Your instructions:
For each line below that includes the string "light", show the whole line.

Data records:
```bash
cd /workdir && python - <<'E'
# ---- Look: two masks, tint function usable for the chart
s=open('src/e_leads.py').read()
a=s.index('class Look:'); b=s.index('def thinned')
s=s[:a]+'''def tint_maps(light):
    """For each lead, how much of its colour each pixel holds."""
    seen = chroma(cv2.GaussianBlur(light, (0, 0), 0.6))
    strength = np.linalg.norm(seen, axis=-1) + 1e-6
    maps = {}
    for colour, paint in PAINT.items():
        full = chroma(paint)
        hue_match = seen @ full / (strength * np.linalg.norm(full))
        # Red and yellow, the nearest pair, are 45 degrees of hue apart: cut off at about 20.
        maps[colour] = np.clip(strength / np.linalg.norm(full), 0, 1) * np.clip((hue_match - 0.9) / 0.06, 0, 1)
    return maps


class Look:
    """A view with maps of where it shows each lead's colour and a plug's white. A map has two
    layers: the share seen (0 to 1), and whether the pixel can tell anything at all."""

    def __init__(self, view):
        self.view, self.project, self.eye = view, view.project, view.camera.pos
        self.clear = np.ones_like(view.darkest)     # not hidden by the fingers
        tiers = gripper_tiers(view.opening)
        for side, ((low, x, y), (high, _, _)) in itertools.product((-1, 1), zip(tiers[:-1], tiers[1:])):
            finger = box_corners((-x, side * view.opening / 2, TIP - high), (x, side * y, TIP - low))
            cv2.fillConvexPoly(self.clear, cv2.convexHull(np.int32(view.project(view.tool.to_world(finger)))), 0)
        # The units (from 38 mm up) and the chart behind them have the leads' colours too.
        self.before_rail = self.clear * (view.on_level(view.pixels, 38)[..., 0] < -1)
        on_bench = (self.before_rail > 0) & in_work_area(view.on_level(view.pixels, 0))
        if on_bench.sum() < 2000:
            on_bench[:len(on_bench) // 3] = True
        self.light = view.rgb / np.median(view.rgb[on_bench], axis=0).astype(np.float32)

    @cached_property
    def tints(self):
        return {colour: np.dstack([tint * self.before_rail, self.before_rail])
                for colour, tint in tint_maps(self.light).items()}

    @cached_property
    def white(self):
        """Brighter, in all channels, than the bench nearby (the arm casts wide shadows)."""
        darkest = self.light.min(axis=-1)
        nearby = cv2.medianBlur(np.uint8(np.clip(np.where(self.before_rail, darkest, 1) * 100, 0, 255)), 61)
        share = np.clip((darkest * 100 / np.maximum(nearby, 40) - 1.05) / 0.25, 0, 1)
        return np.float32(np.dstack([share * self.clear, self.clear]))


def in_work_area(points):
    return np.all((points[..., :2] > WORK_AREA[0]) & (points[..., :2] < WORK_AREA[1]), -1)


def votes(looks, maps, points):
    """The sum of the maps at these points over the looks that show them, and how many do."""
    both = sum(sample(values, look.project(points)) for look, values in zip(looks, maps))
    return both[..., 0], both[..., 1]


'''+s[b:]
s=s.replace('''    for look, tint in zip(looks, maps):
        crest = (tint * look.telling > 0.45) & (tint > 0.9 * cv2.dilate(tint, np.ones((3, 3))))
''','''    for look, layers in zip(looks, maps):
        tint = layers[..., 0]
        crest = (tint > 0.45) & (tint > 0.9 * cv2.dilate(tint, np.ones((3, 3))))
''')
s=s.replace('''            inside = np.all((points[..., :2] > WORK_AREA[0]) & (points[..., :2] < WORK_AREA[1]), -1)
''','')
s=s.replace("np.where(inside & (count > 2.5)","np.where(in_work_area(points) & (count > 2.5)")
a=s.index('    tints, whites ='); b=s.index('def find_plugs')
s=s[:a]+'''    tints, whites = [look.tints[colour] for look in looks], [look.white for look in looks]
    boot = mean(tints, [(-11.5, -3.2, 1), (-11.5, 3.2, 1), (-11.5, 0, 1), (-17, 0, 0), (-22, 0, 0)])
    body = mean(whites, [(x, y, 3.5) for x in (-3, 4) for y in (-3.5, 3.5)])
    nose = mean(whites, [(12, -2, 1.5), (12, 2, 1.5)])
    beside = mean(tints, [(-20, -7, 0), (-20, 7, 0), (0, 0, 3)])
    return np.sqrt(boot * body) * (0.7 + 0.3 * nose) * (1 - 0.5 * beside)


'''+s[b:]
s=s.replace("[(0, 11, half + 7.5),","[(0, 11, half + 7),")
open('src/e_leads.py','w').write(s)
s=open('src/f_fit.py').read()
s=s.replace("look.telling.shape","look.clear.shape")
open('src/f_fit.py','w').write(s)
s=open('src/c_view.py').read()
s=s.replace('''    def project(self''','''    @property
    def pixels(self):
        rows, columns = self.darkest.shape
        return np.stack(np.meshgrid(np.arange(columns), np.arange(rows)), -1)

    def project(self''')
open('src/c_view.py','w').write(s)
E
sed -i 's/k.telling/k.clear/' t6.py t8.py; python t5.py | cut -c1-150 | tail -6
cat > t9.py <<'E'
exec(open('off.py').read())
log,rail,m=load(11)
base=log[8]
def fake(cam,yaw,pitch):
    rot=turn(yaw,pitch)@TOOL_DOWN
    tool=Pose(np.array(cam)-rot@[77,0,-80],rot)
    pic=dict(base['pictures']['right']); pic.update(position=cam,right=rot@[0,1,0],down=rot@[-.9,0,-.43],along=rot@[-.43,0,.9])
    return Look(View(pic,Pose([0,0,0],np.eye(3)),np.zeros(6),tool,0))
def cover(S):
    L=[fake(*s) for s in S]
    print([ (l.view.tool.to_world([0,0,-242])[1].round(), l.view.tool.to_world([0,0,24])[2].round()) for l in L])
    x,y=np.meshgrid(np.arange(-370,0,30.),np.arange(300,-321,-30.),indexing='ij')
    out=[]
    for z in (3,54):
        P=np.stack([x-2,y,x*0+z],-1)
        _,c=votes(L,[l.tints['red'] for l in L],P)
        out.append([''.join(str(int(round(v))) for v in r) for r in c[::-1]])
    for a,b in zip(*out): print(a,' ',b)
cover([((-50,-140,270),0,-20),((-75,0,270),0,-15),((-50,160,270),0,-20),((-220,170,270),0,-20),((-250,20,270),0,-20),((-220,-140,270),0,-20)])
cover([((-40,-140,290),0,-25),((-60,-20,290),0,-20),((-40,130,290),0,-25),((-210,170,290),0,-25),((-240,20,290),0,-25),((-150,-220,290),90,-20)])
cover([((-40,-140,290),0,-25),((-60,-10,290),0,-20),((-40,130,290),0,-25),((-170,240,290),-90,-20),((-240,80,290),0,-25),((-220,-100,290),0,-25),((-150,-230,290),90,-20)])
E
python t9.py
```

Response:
s=s[:a]+'''def tint_maps(light):
    seen = chroma(cv2.GaussianBlur(light, (0, 0), 0.6))
        self.light = view.rgb / np.median(view.rgb[on_bench], axis=0).astype(np.float32)
                for colour, tint in tint_maps(self.light).items()}
        darkest = self.light.min(axis=-1)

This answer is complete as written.